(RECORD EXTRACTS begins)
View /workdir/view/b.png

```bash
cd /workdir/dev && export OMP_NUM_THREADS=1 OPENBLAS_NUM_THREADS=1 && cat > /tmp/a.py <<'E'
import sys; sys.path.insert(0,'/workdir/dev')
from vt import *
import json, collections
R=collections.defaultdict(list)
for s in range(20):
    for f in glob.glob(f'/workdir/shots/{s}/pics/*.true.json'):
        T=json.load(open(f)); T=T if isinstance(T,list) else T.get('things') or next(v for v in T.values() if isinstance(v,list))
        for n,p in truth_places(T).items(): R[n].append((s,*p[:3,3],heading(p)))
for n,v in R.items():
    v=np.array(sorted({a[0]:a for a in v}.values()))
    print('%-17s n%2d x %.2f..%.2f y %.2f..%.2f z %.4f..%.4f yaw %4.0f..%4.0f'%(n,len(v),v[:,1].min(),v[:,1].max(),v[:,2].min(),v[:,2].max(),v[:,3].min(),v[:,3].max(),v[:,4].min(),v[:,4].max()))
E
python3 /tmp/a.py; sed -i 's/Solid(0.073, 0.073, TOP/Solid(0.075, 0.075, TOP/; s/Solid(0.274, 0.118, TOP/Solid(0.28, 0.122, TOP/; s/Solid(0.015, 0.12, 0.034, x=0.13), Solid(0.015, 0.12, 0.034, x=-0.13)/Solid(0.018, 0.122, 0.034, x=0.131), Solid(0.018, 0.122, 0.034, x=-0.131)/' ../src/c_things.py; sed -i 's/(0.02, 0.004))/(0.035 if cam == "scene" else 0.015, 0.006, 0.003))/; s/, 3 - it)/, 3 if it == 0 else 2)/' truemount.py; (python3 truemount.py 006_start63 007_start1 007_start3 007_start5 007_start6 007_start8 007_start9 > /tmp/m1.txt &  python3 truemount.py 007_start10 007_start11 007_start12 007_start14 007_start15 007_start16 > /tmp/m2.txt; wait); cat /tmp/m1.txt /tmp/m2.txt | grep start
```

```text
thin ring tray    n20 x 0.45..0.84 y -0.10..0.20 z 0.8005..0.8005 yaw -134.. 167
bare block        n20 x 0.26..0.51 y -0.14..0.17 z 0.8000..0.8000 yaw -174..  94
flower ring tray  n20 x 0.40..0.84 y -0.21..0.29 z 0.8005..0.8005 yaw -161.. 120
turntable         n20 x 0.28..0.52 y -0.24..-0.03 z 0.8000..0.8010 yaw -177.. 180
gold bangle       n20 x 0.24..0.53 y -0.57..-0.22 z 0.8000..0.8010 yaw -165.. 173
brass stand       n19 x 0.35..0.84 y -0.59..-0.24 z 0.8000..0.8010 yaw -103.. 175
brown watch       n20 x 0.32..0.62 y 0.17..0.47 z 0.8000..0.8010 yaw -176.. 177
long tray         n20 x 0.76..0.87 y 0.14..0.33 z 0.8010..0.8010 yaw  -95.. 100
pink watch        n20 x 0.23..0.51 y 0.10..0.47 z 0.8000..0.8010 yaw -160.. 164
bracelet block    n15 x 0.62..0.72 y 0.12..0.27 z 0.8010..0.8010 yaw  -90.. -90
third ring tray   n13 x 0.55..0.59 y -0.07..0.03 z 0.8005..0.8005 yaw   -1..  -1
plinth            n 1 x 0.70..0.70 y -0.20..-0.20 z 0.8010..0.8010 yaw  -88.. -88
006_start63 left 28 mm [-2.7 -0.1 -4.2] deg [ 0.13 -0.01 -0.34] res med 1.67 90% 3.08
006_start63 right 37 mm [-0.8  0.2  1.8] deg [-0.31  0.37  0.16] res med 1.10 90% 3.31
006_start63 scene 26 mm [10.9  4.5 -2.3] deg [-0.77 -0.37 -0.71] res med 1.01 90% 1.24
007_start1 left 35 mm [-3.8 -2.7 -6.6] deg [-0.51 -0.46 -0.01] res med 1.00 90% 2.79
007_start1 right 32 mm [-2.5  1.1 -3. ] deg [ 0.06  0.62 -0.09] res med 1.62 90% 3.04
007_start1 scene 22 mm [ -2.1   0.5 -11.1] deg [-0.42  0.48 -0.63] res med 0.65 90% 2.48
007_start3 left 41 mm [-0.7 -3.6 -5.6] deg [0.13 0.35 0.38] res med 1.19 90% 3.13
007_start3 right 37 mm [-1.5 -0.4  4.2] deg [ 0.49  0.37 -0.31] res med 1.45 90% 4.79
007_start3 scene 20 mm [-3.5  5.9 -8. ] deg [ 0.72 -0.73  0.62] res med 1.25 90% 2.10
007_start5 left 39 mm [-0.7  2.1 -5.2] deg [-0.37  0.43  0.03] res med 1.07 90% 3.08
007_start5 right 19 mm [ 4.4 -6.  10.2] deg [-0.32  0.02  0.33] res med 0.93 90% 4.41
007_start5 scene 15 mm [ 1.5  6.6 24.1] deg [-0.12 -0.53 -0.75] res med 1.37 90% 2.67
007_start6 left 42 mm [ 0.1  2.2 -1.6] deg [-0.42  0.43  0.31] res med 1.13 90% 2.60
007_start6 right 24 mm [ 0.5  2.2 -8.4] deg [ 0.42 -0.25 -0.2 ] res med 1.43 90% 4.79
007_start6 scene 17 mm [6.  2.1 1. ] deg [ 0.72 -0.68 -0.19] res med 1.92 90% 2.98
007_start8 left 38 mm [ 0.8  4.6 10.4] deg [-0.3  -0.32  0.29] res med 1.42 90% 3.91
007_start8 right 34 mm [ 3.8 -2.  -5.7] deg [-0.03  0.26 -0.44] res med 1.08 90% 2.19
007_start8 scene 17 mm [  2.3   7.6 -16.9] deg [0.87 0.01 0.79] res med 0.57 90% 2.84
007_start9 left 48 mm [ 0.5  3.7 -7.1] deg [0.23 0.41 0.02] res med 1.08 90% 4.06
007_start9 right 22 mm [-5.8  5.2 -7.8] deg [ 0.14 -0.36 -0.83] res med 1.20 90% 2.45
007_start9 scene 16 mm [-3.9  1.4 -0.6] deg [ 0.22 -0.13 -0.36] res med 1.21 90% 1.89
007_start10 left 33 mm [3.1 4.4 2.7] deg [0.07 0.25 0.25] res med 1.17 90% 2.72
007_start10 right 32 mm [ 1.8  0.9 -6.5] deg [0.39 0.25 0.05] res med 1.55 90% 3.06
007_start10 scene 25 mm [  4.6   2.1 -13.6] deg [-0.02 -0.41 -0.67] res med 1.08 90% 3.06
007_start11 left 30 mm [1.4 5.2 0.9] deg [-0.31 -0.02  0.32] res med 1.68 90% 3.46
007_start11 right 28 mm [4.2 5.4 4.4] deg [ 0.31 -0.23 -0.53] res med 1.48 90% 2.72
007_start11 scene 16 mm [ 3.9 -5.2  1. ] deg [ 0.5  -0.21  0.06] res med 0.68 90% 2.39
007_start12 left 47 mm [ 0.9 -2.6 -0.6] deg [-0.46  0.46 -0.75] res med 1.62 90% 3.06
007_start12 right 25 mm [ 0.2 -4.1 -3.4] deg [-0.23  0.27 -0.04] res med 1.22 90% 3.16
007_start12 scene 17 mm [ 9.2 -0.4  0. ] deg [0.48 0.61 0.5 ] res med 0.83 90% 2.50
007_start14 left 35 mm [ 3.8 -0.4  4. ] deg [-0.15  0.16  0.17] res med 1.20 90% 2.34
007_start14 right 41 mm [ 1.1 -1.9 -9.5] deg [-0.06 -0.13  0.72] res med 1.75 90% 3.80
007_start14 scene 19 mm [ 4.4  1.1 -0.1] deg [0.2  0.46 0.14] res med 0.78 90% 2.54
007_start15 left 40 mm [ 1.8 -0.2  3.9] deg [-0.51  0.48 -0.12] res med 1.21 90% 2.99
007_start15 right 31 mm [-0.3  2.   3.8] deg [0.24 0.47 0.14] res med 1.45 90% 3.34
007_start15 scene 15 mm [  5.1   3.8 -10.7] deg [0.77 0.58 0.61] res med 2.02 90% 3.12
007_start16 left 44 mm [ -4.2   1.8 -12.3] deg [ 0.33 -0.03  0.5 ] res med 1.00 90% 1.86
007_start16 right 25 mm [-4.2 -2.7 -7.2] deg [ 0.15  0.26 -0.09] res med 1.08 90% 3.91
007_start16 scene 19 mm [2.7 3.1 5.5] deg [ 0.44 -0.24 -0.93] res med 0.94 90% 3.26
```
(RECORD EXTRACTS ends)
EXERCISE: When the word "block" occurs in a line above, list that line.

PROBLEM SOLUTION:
bare block        n20 x 0.26..0.51 y -0.14..0.17 z 0.8000..0.8000 yaw -174..  94
bracelet block    n15 x 0.62..0.72 y 0.12..0.27 z 0.8010..0.8010 yaw  -90.. -90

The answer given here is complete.